During a withdrawal reflex, the flexors in the withdrawing limb contract and the extensors relax, while in the other limb, the opposite occurs as part of the crossed extensor reflex. To provide a more clear explanation, this opposite occurrence means one limb with perform flexion at the hip and knee with the extensors relaxed, while the other limb will perform extension at the hip and knee while flexors are relaxed.
Besides shifting the body weight to the other side, the reflex pathway is also associated with leg coordination when walking by flexing muscle on one side, while extending muscle on the other side.
This crossed extensor response is properly part of the withdrawal reflex.

An example of this is when a person steps on a nail: The leg that is stepping on the nail pulls away, while the other leg takes the weight of the whole body.
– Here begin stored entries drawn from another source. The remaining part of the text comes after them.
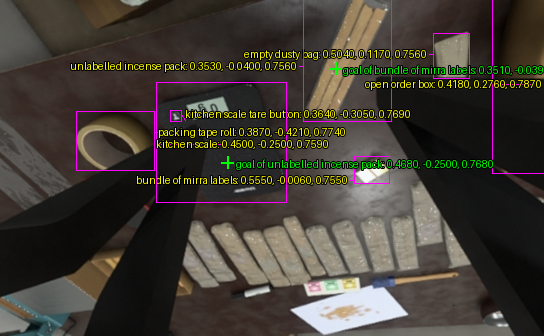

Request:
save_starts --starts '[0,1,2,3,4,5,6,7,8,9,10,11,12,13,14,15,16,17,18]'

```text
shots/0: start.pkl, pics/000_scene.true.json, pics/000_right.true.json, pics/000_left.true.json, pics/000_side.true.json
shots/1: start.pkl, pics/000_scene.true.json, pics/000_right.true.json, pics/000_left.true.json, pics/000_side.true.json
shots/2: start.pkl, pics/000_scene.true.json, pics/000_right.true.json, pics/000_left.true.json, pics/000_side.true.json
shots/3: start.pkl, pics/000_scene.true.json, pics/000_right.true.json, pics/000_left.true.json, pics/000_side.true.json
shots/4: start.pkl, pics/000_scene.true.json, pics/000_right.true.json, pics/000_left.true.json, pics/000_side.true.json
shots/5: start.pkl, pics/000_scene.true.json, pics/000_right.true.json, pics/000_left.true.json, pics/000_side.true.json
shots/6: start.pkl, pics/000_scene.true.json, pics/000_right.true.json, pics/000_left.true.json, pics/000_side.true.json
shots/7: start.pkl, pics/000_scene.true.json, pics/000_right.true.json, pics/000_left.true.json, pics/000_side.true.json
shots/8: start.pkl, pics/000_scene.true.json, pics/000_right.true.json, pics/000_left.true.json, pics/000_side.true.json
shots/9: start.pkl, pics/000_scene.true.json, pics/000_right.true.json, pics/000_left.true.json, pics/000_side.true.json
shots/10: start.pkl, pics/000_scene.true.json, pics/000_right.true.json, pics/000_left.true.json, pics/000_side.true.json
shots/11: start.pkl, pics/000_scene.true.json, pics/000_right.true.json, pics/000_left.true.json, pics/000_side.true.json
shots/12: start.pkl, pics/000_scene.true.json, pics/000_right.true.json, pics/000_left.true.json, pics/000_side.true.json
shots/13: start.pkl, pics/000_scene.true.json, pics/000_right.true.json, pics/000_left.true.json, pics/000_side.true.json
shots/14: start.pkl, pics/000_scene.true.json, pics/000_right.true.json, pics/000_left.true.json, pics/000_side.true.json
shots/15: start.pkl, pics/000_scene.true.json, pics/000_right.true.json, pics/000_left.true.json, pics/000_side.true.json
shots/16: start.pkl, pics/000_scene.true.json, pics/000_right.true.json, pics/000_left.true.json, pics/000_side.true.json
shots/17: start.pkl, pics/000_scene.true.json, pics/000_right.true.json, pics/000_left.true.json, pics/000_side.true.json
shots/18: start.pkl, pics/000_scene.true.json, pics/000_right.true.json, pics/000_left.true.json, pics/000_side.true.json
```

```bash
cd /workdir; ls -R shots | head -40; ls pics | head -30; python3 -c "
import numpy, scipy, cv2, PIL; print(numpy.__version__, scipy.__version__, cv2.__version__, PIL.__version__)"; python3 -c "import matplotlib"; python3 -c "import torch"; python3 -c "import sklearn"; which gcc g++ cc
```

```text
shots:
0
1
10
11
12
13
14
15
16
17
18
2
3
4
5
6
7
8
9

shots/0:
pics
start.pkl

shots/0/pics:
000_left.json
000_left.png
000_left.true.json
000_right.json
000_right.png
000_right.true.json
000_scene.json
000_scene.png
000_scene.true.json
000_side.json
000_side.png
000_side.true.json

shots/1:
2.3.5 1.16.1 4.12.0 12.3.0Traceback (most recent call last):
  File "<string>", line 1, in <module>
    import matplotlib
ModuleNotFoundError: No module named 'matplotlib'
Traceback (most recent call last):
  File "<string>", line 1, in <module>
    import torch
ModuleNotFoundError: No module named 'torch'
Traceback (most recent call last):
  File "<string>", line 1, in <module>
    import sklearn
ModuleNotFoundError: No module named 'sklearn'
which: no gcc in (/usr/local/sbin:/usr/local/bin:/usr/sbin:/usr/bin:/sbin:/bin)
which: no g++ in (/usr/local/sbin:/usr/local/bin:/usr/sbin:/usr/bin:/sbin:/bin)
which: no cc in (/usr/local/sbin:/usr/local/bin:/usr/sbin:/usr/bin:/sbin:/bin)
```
The crossed extensor reflex is contralateral, meaning the reflex occurs on the opposite side of the body from the stimulus.

To produce this reflex, branches of the afferent nerve fibers cross from the stimulated side of the body to the contralateral side of the spinal cord. There, they synapse with interneurons, which, in turn, excite or inhibit alpha motor neurons to the muscles of the contralateral limb.

In the ipsilateral leg (the one which steps on the nail), the flexors contract and the extensors relax to lift the leg from the ground. On the contralateral side (the one that bears all the weight), the flexors relax and the extensors contract to stiffen the leg since it must suddenly support the entire weight of the body. At the same time, signals travel up the spinal cord and cause contraction of the contralateral muscles of the hip and abdomen to shift the body’s center of gravity over the extended leg. To a large extent, the coordination of all these muscles and maintenance of equilibrium is mediated by the cerebellum and cerebral cortex.